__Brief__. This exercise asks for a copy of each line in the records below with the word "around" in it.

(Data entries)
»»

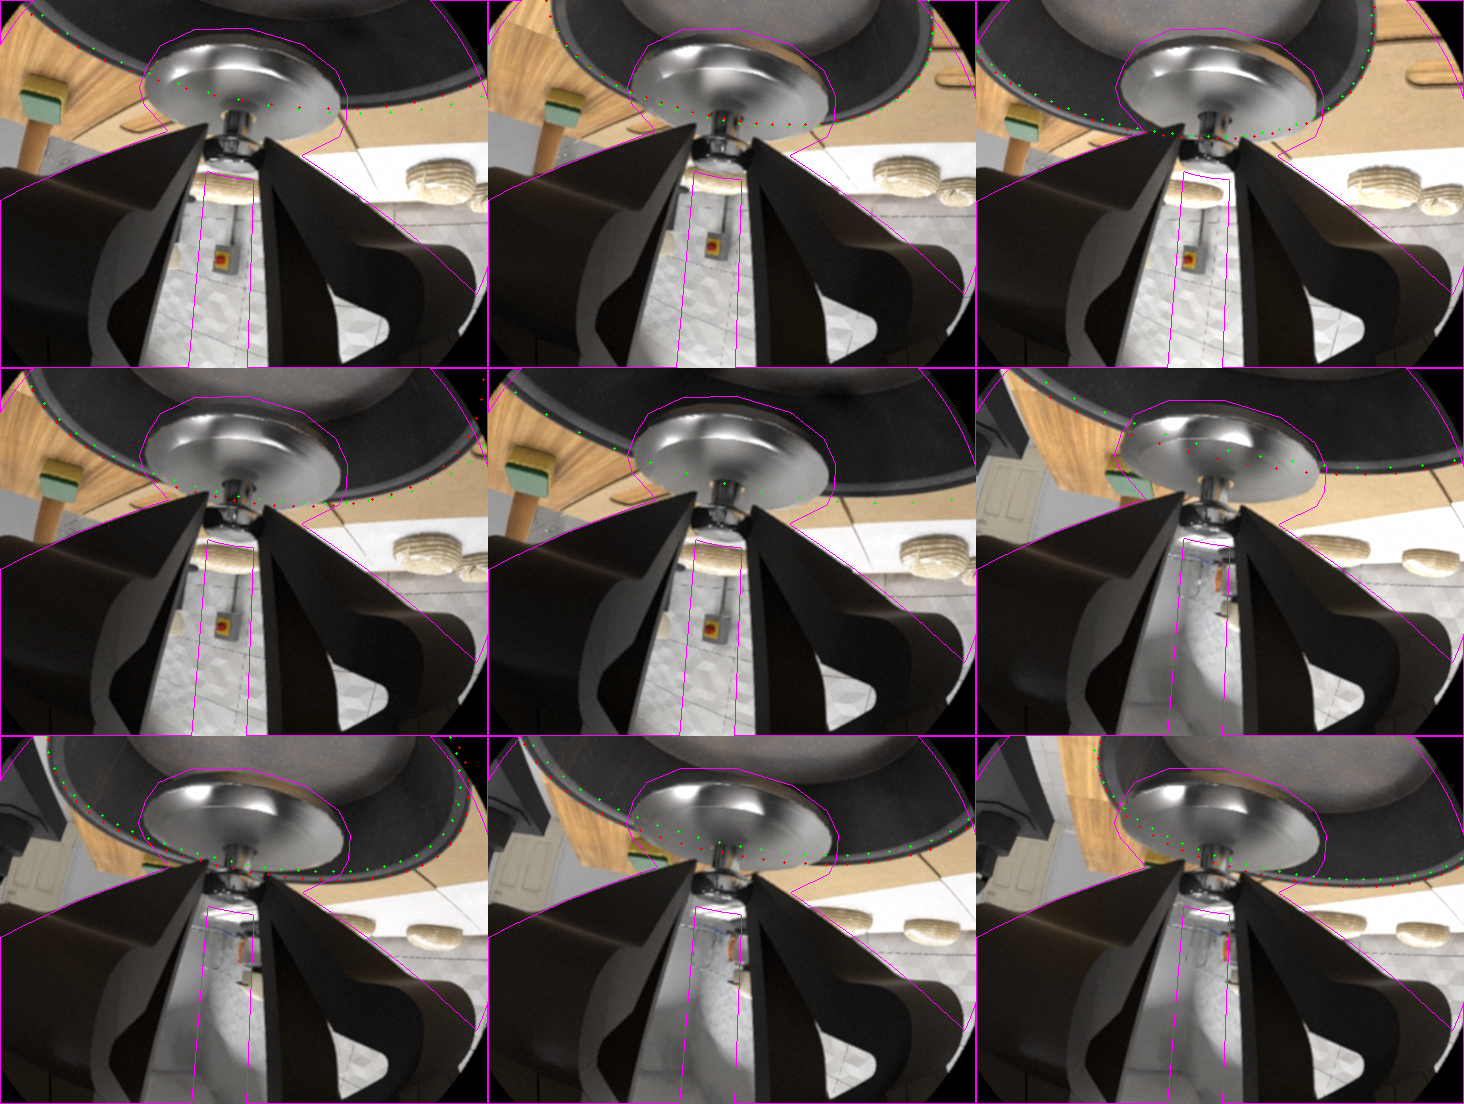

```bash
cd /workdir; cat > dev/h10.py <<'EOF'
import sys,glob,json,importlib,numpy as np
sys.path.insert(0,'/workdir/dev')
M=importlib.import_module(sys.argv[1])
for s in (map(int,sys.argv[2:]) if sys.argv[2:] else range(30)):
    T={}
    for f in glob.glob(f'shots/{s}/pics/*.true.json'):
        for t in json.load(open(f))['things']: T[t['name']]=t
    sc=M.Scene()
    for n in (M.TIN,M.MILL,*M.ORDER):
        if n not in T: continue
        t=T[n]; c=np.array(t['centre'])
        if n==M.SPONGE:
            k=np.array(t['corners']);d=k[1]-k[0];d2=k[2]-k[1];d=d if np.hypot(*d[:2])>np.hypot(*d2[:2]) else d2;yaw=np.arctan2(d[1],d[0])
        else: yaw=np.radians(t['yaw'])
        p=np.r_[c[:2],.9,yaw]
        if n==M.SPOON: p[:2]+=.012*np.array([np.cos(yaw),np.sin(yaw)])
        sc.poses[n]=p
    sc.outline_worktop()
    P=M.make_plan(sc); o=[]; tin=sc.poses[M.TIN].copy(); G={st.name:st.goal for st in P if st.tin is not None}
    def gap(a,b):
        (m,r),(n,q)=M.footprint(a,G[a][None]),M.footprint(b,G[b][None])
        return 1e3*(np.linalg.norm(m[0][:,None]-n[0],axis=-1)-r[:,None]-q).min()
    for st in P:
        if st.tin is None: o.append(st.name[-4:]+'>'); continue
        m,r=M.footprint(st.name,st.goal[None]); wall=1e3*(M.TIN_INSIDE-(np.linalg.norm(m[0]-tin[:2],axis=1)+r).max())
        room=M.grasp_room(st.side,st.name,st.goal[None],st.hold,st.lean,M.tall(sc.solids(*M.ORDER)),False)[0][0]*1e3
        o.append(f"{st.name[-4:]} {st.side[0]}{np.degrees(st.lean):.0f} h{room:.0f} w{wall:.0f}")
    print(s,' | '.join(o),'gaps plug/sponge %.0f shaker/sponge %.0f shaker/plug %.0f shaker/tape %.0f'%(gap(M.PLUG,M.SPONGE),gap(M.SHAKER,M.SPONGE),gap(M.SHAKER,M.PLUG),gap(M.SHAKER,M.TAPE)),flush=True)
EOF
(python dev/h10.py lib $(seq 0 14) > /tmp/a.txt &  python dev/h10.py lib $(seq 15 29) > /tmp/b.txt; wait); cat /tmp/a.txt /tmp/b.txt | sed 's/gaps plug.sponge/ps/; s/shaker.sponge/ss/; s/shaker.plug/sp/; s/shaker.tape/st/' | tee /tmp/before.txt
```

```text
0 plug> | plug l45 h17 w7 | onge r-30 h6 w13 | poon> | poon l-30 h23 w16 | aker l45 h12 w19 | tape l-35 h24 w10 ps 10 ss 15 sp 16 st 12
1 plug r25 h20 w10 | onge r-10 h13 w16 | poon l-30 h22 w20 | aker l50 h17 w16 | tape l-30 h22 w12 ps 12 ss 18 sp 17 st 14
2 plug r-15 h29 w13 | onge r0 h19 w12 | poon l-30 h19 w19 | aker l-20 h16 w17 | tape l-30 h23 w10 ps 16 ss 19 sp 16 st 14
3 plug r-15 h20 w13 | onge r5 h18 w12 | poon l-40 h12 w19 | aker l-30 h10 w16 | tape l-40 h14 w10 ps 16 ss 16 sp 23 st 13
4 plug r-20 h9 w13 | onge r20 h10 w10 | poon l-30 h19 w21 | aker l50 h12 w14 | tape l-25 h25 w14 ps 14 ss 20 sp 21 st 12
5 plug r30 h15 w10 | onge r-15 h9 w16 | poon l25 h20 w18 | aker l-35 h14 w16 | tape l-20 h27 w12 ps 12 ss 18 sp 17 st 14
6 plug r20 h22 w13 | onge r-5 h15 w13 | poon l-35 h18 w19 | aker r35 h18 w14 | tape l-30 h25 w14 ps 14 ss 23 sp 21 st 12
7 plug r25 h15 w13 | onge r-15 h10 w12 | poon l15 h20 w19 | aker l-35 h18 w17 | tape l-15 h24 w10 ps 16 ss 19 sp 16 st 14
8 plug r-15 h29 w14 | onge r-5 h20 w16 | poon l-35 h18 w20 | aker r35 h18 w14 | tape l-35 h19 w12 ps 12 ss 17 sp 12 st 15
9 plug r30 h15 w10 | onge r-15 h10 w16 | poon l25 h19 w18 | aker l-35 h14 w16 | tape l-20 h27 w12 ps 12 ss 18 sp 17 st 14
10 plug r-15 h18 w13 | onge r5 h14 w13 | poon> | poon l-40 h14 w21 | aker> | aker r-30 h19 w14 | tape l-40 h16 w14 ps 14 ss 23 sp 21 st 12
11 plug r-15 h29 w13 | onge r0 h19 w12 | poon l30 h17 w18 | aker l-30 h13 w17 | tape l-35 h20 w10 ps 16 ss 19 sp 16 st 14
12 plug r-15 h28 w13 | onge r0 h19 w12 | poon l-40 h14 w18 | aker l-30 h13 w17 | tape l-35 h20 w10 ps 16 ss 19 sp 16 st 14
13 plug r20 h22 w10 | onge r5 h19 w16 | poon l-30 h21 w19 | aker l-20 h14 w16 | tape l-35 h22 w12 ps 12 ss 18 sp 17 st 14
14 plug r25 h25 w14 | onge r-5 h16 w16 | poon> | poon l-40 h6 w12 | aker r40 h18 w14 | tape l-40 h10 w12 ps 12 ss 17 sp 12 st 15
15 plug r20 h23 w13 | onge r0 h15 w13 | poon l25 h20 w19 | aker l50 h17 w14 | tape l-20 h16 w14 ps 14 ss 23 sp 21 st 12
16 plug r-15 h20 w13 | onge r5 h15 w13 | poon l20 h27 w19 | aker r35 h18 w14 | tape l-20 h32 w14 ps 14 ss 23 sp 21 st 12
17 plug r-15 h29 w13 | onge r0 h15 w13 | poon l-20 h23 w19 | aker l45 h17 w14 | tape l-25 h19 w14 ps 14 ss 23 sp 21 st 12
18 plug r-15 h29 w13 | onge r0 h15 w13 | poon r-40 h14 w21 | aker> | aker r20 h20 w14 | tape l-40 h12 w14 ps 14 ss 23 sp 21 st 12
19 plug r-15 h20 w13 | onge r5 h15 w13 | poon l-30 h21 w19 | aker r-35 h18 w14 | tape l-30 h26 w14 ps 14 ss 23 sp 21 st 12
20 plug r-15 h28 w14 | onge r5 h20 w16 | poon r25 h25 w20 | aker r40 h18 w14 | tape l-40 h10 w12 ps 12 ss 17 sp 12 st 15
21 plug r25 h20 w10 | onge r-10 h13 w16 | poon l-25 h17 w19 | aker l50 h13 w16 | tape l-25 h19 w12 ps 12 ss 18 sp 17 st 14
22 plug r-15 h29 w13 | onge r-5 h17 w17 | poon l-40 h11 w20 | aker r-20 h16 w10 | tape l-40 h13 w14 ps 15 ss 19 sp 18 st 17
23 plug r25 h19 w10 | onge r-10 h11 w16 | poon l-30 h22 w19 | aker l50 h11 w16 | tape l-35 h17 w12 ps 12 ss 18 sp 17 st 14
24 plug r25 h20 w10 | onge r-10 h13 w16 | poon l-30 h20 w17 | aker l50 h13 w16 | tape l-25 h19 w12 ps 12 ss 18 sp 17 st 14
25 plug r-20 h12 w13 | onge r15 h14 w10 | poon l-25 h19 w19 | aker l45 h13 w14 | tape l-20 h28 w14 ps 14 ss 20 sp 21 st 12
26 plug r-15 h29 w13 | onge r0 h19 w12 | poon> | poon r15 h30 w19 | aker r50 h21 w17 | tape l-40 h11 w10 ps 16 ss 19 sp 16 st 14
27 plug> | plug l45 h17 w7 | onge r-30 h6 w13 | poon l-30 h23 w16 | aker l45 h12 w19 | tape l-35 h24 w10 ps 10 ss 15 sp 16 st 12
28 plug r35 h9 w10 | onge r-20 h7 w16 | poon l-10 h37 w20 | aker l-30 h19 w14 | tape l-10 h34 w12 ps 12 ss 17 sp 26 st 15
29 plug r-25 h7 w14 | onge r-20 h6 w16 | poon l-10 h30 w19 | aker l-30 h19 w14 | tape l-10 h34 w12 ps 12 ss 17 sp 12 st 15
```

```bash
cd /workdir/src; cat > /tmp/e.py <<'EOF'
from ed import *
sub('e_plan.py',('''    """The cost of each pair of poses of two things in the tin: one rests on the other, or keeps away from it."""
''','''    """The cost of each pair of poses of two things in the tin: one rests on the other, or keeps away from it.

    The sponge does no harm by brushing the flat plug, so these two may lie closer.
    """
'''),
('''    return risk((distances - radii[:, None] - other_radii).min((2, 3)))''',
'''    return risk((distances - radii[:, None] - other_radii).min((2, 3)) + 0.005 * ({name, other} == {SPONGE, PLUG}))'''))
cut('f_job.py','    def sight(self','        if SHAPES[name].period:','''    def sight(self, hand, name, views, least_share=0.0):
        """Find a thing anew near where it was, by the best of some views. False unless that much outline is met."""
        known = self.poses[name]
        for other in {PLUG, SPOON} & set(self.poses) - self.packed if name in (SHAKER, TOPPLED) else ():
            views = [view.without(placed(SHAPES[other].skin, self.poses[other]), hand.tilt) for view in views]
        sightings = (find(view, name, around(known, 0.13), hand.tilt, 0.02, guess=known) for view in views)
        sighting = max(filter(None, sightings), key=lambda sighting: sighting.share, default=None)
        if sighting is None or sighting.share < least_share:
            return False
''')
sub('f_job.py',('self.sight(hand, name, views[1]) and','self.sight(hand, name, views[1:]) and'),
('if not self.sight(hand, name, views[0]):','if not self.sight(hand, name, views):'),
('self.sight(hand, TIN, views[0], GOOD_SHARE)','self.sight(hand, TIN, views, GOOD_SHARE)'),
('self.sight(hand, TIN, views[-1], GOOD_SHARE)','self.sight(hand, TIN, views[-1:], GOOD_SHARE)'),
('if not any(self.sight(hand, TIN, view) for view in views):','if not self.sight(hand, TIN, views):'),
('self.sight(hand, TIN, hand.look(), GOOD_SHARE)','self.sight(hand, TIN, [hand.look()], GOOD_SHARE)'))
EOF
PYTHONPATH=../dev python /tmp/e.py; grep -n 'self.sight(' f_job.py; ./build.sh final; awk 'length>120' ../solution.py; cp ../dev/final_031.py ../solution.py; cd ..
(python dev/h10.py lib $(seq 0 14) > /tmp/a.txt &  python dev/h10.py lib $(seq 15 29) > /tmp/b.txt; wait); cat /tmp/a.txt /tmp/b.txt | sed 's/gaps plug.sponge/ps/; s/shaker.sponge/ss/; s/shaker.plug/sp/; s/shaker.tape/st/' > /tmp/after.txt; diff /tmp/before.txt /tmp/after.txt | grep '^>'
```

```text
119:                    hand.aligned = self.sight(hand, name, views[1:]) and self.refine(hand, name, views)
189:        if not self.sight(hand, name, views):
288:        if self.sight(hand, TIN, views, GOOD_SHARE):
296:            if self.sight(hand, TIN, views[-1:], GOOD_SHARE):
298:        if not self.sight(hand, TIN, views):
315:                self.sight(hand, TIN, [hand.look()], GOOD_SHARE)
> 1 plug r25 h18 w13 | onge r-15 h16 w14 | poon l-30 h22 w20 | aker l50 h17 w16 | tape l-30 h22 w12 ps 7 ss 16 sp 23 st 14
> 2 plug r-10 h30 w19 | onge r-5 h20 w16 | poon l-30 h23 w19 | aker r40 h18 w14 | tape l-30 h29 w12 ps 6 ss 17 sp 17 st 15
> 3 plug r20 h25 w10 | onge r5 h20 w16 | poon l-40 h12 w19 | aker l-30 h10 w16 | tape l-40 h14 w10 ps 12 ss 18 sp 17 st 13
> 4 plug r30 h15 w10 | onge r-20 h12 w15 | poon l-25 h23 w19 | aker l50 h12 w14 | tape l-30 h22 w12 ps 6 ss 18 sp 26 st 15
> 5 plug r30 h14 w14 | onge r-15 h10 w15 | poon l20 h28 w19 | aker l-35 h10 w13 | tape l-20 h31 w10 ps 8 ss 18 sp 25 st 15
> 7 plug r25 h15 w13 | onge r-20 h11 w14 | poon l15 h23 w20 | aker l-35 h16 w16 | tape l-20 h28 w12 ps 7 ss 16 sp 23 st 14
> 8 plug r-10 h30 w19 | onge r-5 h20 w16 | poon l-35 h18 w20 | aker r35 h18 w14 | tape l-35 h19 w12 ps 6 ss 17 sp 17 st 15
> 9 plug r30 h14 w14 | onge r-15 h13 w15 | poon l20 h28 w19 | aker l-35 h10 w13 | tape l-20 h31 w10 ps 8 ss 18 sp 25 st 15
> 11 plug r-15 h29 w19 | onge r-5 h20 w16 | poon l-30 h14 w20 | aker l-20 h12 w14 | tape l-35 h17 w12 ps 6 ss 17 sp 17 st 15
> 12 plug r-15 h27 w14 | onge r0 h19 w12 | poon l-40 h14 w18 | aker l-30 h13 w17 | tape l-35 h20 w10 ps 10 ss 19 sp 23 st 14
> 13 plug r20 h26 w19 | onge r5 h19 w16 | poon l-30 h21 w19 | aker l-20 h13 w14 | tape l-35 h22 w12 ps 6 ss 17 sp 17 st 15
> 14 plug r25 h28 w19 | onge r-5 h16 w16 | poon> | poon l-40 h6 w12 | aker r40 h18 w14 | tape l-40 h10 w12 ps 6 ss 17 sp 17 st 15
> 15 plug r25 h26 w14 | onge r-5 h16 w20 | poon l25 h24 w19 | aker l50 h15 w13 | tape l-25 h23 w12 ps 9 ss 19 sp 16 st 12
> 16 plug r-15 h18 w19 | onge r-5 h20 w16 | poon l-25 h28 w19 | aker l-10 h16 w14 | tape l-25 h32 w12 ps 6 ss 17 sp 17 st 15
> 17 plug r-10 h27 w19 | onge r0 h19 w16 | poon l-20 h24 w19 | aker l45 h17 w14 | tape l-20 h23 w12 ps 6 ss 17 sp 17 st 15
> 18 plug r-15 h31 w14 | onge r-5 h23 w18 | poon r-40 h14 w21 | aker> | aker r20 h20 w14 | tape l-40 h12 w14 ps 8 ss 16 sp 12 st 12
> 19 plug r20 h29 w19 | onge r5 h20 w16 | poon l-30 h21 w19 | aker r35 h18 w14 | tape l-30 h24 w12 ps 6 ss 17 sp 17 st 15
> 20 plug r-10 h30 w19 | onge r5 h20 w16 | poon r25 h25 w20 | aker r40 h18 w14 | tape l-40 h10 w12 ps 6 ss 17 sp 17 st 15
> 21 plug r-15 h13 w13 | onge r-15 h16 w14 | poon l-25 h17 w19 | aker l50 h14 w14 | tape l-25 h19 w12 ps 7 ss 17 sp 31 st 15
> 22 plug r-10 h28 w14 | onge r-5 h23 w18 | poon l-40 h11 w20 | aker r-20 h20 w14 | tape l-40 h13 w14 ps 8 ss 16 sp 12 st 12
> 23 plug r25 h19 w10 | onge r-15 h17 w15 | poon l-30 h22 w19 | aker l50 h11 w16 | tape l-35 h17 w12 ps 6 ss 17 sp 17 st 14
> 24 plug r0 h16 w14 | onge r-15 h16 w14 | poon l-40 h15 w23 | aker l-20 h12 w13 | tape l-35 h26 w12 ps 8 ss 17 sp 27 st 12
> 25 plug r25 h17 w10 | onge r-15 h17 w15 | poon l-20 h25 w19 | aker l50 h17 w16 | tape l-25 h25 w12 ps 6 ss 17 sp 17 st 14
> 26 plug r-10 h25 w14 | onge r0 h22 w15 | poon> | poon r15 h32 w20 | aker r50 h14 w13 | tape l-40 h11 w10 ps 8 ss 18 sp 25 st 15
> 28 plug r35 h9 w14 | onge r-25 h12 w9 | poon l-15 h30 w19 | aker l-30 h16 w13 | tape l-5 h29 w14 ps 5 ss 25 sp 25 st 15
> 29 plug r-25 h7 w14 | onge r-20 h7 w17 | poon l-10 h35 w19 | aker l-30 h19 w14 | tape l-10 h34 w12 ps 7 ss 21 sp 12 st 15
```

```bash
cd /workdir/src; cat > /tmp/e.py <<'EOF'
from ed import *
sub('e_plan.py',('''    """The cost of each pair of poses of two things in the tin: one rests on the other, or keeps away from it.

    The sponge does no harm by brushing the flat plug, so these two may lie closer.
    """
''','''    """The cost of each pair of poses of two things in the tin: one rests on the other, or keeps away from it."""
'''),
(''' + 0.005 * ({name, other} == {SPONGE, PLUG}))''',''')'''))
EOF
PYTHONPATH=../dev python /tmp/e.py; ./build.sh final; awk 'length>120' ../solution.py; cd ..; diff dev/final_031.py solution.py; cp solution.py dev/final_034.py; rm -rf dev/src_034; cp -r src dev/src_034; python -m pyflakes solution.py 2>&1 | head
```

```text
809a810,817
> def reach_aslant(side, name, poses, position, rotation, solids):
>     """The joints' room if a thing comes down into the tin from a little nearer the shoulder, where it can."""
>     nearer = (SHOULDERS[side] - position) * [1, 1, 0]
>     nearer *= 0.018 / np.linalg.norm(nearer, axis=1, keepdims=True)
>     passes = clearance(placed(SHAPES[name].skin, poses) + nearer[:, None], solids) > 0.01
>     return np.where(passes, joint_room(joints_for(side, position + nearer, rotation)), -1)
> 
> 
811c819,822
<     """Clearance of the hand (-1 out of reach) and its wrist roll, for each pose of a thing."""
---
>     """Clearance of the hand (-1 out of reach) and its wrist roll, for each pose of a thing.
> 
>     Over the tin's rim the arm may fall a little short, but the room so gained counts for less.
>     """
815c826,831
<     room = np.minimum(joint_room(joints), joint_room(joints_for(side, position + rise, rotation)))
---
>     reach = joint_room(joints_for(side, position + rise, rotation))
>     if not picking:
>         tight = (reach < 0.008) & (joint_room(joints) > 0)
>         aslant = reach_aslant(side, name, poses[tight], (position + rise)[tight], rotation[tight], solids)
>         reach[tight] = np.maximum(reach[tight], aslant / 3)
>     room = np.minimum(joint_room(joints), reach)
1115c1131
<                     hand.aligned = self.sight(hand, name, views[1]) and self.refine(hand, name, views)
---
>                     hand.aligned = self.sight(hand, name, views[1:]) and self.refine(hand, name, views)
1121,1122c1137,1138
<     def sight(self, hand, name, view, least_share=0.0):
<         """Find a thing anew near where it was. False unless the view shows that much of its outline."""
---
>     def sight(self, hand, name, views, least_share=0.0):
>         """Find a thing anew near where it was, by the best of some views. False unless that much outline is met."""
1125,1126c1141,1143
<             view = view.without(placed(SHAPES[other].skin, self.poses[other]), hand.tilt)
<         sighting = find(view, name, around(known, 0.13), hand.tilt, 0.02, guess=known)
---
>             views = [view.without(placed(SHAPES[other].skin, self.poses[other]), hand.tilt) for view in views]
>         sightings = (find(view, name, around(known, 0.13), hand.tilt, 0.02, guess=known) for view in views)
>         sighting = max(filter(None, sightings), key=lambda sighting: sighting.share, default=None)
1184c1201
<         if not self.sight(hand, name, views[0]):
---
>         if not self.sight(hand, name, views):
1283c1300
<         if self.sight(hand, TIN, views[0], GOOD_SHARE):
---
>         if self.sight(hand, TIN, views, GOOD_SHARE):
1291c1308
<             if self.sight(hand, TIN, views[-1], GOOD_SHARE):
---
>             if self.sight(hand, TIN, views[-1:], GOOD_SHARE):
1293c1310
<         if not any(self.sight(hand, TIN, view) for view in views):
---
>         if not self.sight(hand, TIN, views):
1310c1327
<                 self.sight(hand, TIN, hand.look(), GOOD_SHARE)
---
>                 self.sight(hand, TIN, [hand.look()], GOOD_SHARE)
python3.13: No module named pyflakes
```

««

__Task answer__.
        sightings = (find(view, name, around(known, 0.13), hand.tilt, 0.02, guess=known) for view in views)
<         sighting = find(view, name, around(known, 0.13), hand.tilt, 0.02, guess=known)
>         sightings = (find(view, name, around(known, 0.13), hand.tilt, 0.02, guess=known) for view in views)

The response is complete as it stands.